Funding for arts and technology teachers in Amherst Town Council’s hands

  • Children board buses Tuesday at Wildwood School in Amherst. GAZETTE FILE PHOTO

Staff Writer
Published: 4/29/2022 12:52:52 PM
Modified: 4/29/2022 12:51:25 PM

AMHERST — Bringing arts and technology teachers back to full-time positions at the town’s three elementary schools next fall will depend on the Town Council increasing school spending beyond what will be recommended by the town manager.

With a $25.53 million budget request approved in March by the Amherst School Committee, or $52,800 higher than guidelines set by the Finance Committee, school officials this week learned in a memo from Town Manager Paul Bockelman that he will not include that extra money when he presents a fiscal year 2023 municipal spending plan to councilors on Monday.

That means the restoration of art and technology instruction to five days a week at Crocker Farm, Wildwood and Fort River schools, and ensuring those subjects are integrated into the larger curriculum, could be in jeopardy, and will depend on the Town Council successfully overriding Bockelman’s recommendation.

School Committee member Peter Demling said the committee’s request for additional spending should remain intact, even if it violates the town-established guidelines.

“It’s the Town Council’s job to fund that if they think it’s a reasonable request,” Demling said.

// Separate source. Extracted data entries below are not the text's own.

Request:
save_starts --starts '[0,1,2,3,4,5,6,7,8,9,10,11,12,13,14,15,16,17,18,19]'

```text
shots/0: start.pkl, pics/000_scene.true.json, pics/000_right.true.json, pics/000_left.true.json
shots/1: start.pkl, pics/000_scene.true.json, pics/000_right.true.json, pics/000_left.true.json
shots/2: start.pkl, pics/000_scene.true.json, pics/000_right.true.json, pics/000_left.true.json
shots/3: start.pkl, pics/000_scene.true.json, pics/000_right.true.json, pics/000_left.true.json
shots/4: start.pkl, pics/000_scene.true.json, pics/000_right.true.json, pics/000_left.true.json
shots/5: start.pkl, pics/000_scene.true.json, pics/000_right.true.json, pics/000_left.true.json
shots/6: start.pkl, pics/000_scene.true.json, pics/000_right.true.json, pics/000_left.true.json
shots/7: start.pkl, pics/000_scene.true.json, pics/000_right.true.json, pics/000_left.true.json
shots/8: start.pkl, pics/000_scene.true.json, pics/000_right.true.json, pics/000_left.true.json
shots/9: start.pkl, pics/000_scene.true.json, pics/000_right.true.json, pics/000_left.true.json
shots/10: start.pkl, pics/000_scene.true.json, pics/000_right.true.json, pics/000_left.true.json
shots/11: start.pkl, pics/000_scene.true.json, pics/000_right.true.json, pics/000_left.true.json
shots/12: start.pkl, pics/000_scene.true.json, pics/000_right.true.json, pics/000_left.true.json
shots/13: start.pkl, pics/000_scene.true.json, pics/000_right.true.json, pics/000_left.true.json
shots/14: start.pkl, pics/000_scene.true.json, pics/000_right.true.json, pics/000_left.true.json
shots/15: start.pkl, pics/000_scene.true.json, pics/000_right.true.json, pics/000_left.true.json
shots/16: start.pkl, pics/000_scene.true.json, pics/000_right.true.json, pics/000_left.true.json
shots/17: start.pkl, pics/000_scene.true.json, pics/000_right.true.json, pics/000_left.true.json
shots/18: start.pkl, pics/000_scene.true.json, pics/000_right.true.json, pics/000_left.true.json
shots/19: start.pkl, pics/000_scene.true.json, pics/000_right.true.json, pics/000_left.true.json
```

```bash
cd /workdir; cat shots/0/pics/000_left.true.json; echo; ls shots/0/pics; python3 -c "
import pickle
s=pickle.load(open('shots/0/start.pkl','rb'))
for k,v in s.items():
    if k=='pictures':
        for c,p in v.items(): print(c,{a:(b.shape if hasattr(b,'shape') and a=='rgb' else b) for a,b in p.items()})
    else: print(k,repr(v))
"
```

But Demling also said he was disappointed that Bockelman sent a memo to Superintendent Michael Morris that the full request will not be supported, and described that as not engaging in good faith, despite the school committee being “altar boys of staying within guidance and experiencing very painful cuts.” 

“Now we want to go over a hair, and we’re getting absolutely pure pushback without discussion,” Demling said. “On principle, I can’t accept that.”

School Committee member Jennifer Shiao proposed that the committee reduce the extra funding being sought from the town, with an additional $31,000 expect to come to the town in chapter 70 state aid for schools. That idea was not supported by her colleagues.

“I even feel more so that we’re passing the buck to the Town Council,” Shiao said. “We’re unable to come up with a solution and are passing it on to another elected body to make a decision.”

Originally, the plan was to couple the added spending in the budget with $26,400 in Elementary and Secondary School Emergency Relief (ESSER) money from the federal CARES Act, though that portion being directed to arts and technogy teachers will now be covered by extra revenue the schools are receiving.

While the schools could use more ESSER funds to build the budget, Morris said he fears that doing so could lead to a situation where more significant cuts happen in future years. “I do have real concerns,” Morris said.

Chairwoman Allison McDonald said she would not be in favor of reopening the budget, and that the committee should encourage the Town Council to increase school spending via a two-thirds vote.

Similar to previous meetings, the oral and written comments from community members and teachers demonstrated support for the school committee’s position.

Nicole Singer, an art teacher at Fort River, said the committee should turn to ESSER funds if the town won’t provide the extra funding.

"Our students deserve high-quality art and tech for the upcoming school year," Singer said.

Victoria Munroe, a first grade teacher at Fort River, said that having full-time arts and technology teachers is critical for collaboration among staff.